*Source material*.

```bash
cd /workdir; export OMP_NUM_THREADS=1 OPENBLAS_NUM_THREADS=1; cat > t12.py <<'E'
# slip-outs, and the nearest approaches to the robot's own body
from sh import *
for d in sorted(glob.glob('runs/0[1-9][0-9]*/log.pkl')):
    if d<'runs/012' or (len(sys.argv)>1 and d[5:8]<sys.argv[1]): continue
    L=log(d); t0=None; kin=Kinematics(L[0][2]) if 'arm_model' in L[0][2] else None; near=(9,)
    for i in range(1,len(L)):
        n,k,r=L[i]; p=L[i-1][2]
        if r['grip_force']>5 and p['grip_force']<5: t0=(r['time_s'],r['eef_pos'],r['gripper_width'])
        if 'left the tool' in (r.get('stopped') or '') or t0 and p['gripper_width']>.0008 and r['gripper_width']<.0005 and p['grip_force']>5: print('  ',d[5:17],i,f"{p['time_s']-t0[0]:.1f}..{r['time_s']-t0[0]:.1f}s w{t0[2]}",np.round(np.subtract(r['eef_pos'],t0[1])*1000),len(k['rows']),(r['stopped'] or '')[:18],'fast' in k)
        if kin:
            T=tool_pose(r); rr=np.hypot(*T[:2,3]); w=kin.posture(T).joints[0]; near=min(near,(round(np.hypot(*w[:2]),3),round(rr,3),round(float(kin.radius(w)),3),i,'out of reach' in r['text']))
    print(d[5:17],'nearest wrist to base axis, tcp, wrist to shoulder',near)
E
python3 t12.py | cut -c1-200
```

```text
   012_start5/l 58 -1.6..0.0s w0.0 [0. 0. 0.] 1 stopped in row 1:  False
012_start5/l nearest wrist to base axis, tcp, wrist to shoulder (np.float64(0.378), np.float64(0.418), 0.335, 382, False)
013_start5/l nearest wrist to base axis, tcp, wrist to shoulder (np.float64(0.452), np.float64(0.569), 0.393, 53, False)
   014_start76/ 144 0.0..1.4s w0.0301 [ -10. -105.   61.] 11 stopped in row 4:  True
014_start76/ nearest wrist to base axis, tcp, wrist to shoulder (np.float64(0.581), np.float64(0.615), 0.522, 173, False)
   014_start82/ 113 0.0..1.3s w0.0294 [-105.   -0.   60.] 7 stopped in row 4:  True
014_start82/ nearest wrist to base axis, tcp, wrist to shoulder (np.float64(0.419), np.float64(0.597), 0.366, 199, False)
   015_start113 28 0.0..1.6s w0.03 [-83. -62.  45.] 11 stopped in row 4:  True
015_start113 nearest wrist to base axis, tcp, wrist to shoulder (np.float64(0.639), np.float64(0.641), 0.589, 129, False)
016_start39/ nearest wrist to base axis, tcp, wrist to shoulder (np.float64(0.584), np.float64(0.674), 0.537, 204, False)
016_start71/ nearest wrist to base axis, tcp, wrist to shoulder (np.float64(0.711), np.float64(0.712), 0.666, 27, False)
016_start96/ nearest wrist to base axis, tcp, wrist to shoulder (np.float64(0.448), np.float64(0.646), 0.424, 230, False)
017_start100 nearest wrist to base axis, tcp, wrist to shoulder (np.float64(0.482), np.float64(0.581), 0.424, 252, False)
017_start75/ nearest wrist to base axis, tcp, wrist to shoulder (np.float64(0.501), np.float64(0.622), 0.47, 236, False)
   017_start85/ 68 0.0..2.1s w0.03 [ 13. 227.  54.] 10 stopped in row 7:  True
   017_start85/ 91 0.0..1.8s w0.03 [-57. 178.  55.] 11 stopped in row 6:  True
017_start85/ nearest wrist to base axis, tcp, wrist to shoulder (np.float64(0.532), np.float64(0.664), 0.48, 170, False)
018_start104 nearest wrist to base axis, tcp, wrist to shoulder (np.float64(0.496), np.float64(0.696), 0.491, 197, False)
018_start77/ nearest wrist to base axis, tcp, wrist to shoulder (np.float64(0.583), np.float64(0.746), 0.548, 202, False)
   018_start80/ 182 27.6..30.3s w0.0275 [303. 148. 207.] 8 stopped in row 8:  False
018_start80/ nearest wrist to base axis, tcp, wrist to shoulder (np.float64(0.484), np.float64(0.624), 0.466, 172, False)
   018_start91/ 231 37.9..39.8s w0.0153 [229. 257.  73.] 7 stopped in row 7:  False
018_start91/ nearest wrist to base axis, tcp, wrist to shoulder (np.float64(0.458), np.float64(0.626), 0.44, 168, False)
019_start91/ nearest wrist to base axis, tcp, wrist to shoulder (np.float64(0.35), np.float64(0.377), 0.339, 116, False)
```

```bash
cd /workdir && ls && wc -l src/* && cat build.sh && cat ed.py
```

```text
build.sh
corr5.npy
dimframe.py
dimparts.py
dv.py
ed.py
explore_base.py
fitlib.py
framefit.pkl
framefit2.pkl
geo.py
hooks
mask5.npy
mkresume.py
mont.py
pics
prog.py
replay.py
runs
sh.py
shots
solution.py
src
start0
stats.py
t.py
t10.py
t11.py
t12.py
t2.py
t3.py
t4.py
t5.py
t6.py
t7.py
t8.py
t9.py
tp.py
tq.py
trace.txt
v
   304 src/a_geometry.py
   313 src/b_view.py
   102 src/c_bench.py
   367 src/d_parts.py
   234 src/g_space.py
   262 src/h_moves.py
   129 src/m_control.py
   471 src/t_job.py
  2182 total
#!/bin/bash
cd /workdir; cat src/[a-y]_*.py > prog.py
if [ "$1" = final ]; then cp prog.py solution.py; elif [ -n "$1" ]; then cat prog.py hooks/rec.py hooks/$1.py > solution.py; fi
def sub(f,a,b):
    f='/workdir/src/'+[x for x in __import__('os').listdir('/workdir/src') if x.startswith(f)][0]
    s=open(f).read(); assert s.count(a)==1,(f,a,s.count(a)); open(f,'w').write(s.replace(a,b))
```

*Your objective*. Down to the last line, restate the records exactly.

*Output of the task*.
```bash
cd /workdir; export OMP_NUM_THREADS=1 OPENBLAS_NUM_THREADS=1; cat > t12.py <<'E'
# slip-outs, and the nearest approaches to the robot's own body
from sh import *
for d in sorted(glob.glob('runs/0[1-9][0-9]*/log.pkl')):
    if d<'runs/012' or (len(sys.argv)>1 and d[5:8]<sys.argv[1]): continue
    L=log(d); t0=None; kin=Kinematics(L[0][2]) if 'arm_model' in L[0][2] else None; near=(9,)
    for i in range(1,len(L)):
        n,k,r=L[i]; p=L[i-1][2]
        if r['grip_force']>5 and p['grip_force']<5: t0=(r['time_s'],r['eef_pos'],r['gripper_width'])
        if 'left the tool' in (r.get('stopped') or '') or t0 and p['gripper_width']>.0008 and r['gripper_width']<.0005 and p['grip_force']>5: print('  ',d[5:17],i,f"{p['time_s']-t0[0]:.1f}..{r['time_s']-t0[0]:.1f}s w{t0[2]}",np.round(np.subtract(r['eef_pos'],t0[1])*1000),len(k['rows']),(r['stopped'] or '')[:18],'fast' in k)
        if kin:
            T=tool_pose(r); rr=np.hypot(*T[:2,3]); w=kin.posture(T).joints[0]; near=min(near,(round(np.hypot(*w[:2]),3),round(rr,3),round(float(kin.radius(w)),3),i,'out of reach' in r['text']))
    print(d[5:17],'nearest wrist to base axis, tcp, wrist to shoulder',near)
E
python3 t12.py | cut -c1-200
```

```text
   012_start5/l 58 -1.6..0.0s w0.0 [0. 0. 0.] 1 stopped in row 1:  False
012_start5/l nearest wrist to base axis, tcp, wrist to shoulder (np.float64(0.378), np.float64(0.418), 0.335, 382, False)
013_start5/l nearest wrist to base axis, tcp, wrist to shoulder (np.float64(0.452), np.float64(0.569), 0.393, 53, False)
   014_start76/ 144 0.0..1.4s w0.0301 [ -10. -105.   61.] 11 stopped in row 4:  True
014_start76/ nearest wrist to base axis, tcp, wrist to shoulder (np.float64(0.581), np.float64(0.615), 0.522, 173, False)
   014_start82/ 113 0.0..1.3s w0.0294 [-105.   -0.   60.] 7 stopped in row 4:  True
014_start82/ nearest wrist to base axis, tcp, wrist to shoulder (np.float64(0.419), np.float64(0.597), 0.366, 199, False)
   015_start113 28 0.0..1.6s w0.03 [-83. -62.  45.] 11 stopped in row 4:  True
015_start113 nearest wrist to base axis, tcp, wrist to shoulder (np.float64(0.639), np.float64(0.641), 0.589, 129, False)
016_start39/ nearest wrist to base axis, tcp, wrist to shoulder (np.float64(0.584), np.float64(0.674), 0.537, 204, False)
016_start71/ nearest wrist to base axis, tcp, wrist to shoulder (np.float64(0.711), np.float64(0.712), 0.666, 27, False)
016_start96/ nearest wrist to base axis, tcp, wrist to shoulder (np.float64(0.448), np.float64(0.646), 0.424, 230, False)
017_start100 nearest wrist to base axis, tcp, wrist to shoulder (np.float64(0.482), np.float64(0.581), 0.424, 252, False)
017_start75/ nearest wrist to base axis, tcp, wrist to shoulder (np.float64(0.501), np.float64(0.622), 0.47, 236, False)
   017_start85/ 68 0.0..2.1s w0.03 [ 13. 227.  54.] 10 stopped in row 7:  True
   017_start85/ 91 0.0..1.8s w0.03 [-57. 178.  55.] 11 stopped in row 6:  True
017_start85/ nearest wrist to base axis, tcp, wrist to shoulder (np.float64(0.532), np.float64(0.664), 0.48, 170, False)
018_start104 nearest wrist to base axis, tcp, wrist to shoulder (np.float64(0.496), np.float64(0.696), 0.491, 197, False)
018_start77/ nearest wrist to base axis, tcp, wrist to shoulder (np.float64(0.583), np.float64(0.746), 0.548, 202, False)
   018_start80/ 182 27.6..30.3s w0.0275 [303. 148. 207.] 8 stopped in row 8:  False
018_start80/ nearest wrist to base axis, tcp, wrist to shoulder (np.float64(0.484), np.float64(0.624), 0.466, 172, False)
   018_start91/ 231 37.9..39.8s w0.0153 [229. 257.  73.] 7 stopped in row 7:  False
018_start91/ nearest wrist to base axis, tcp, wrist to shoulder (np.float64(0.458), np.float64(0.626), 0.44, 168, False)
019_start91/ nearest wrist to base axis, tcp, wrist to shoulder (np.float64(0.35), np.float64(0.377), 0.339, 116, False)
```

```bash
cd /workdir && ls && wc -l src/* && cat build.sh && cat ed.py
```

```text
build.sh
corr5.npy
dimframe.py
dimparts.py
dv.py
ed.py
explore_base.py
fitlib.py
framefit.pkl
framefit2.pkl
geo.py
hooks
mask5.npy
mkresume.py
mont.py
pics
prog.py
replay.py
runs
sh.py
shots
solution.py
src
start0
stats.py
t.py
t10.py
t11.py
t12.py
t2.py
t3.py
t4.py
t5.py
t6.py
t7.py
t8.py
t9.py
tp.py
tq.py
trace.txt
v
   304 src/a_geometry.py
   313 src/b_view.py
   102 src/c_bench.py
   367 src/d_parts.py
   234 src/g_space.py
   262 src/h_moves.py
   129 src/m_control.py
   471 src/t_job.py
  2182 total
#!/bin/bash
cd /workdir; cat src/[a-y]_*.py > prog.py
if [ "$1" = final ]; then cp prog.py solution.py; elif [ -n "$1" ]; then cat prog.py hooks/rec.py hooks/$1.py > solution.py; fi
def sub(f,a,b):
    f='/workdir/src/'+[x for x in __import__('os').listdir('/workdir/src') if x.startswith(f)][0]
    s=open(f).read(); assert s.count(a)==1,(f,a,s.count(a)); open(f,'w').write(s.replace(a,b))
```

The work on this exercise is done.